A conductivity cell was calibrated using KCl solution (0.01 mol dm^-3) with a conductivity of 0.141 S m^-1 and the resistance was found to be 520 Ohms. The resistance of a saturated solution of silver chloride was found to be 3.8 x 10^5 Ohms. Calculate the solubility product of silver chloride given that the molar ionic conductivities of the silver and chloride ions are 6.2 and 7.6 mS m^2 mol^-1 respectively.

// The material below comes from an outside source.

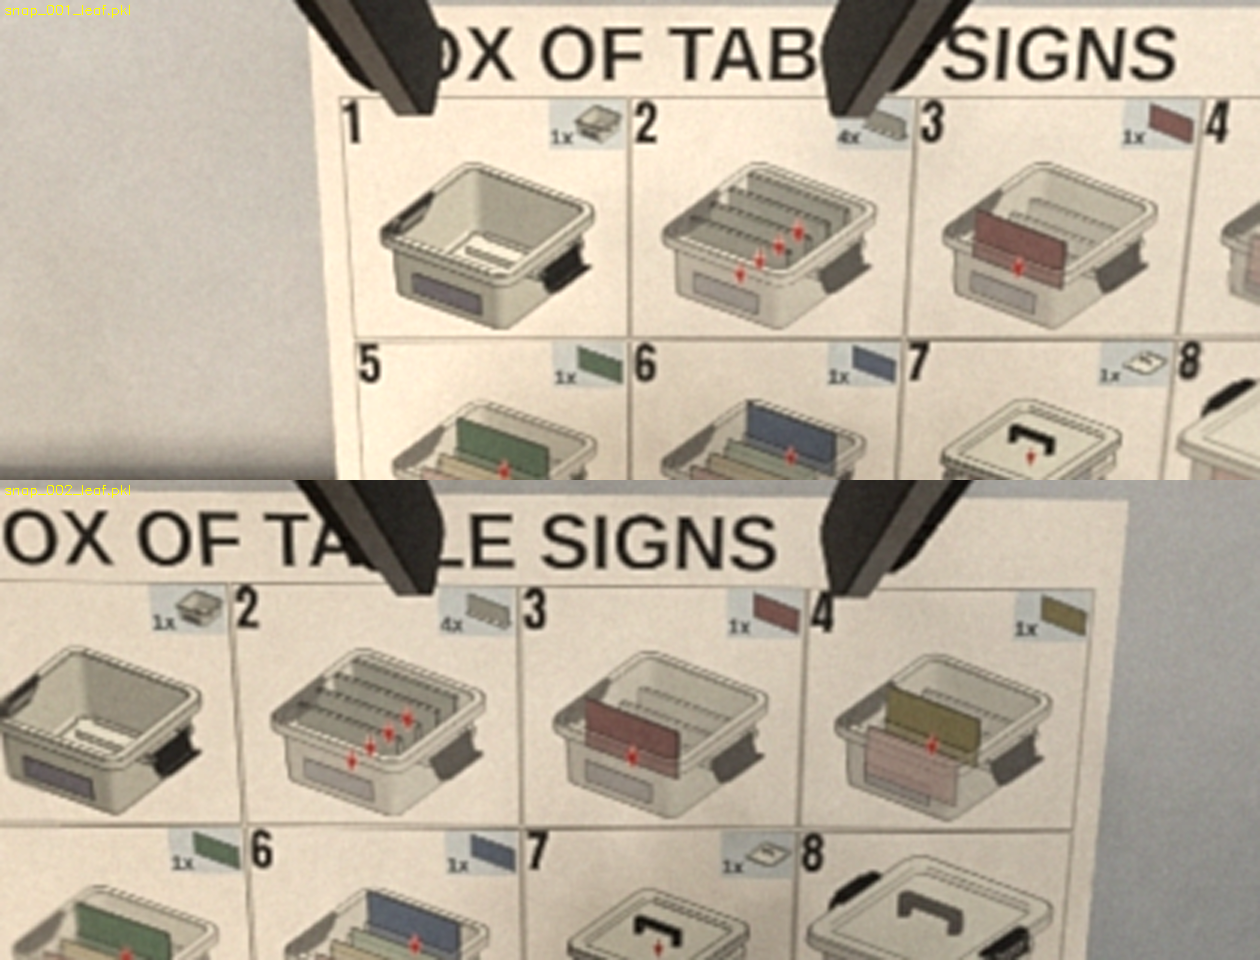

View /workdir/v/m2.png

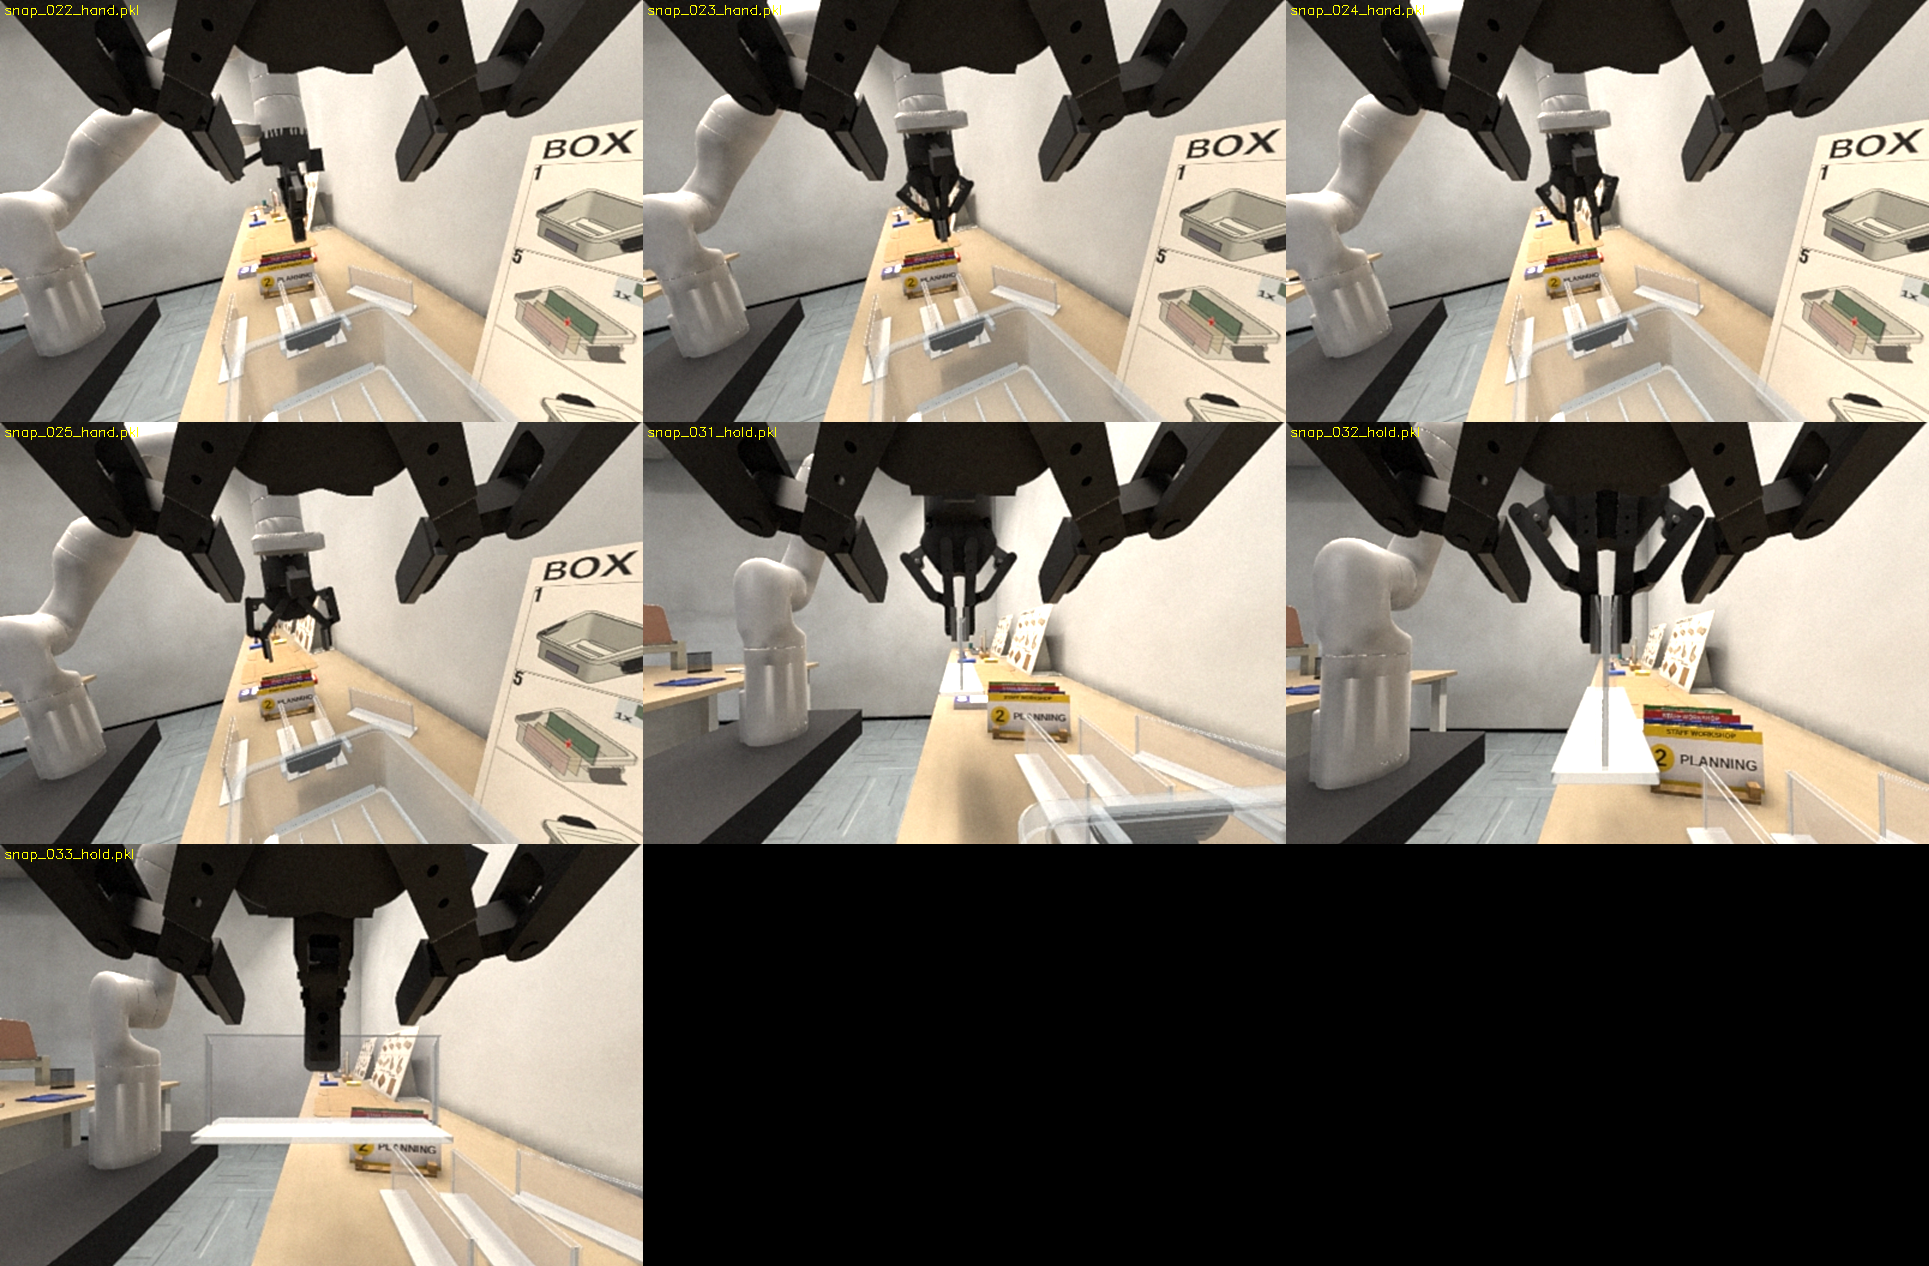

I have worked out the cell constant to be 73.3 m^-1, but I am not sure where to go from there or how to use the ionic conductivities.
Check me out on this.
kappa*R = K(cell contant).
0.141*520 = 73.3 (your value).
Use kappa*R = K to determine kappa for AgCl where R = 3.8 x 10^5.
Then use lambda = molar conductivity = kappa/C.
You have molar conductivity of each of the ions, add them together to obtain the molar conductivity of AgCl, and that allows you to calculate C for for (Ag^+) and of course (Cl^-) which is the same number. Then
(Ag^+)(Cl^-) = Ksp.
I don't know if these data are experimental data or not but the value is close to what I remember Ksp being. I hope this helps.
To calculate the solubility product of silver chloride (AgCl), we need to use the ionic conductivities and resistance measurements of the KCl solution and the saturated AgCl solution. Here's how we can proceed:
1. Calculate the conductance of the KCl solution:
- Conductivity (σ) = 0.141 S m^-1 (given)
- Resistance (R) = 520 Ω (given)
- Cell constant (C) = 73.3 m^-1 (calculated)
The conductance (G) of the KCl solution can be calculated using the formula:
G = σ × C
Substituting the given values, we get:
G(KCl) = 0.141 S m^-1 × 73.3 m^-1 = 10.34 S
2. Calculate the molar conductivities (λ) of Ag+ and Cl- ions:
- Molar ionic conductivity of Ag+ ion (λAg+) = 6.2 mS m^2 mol^-1 (given)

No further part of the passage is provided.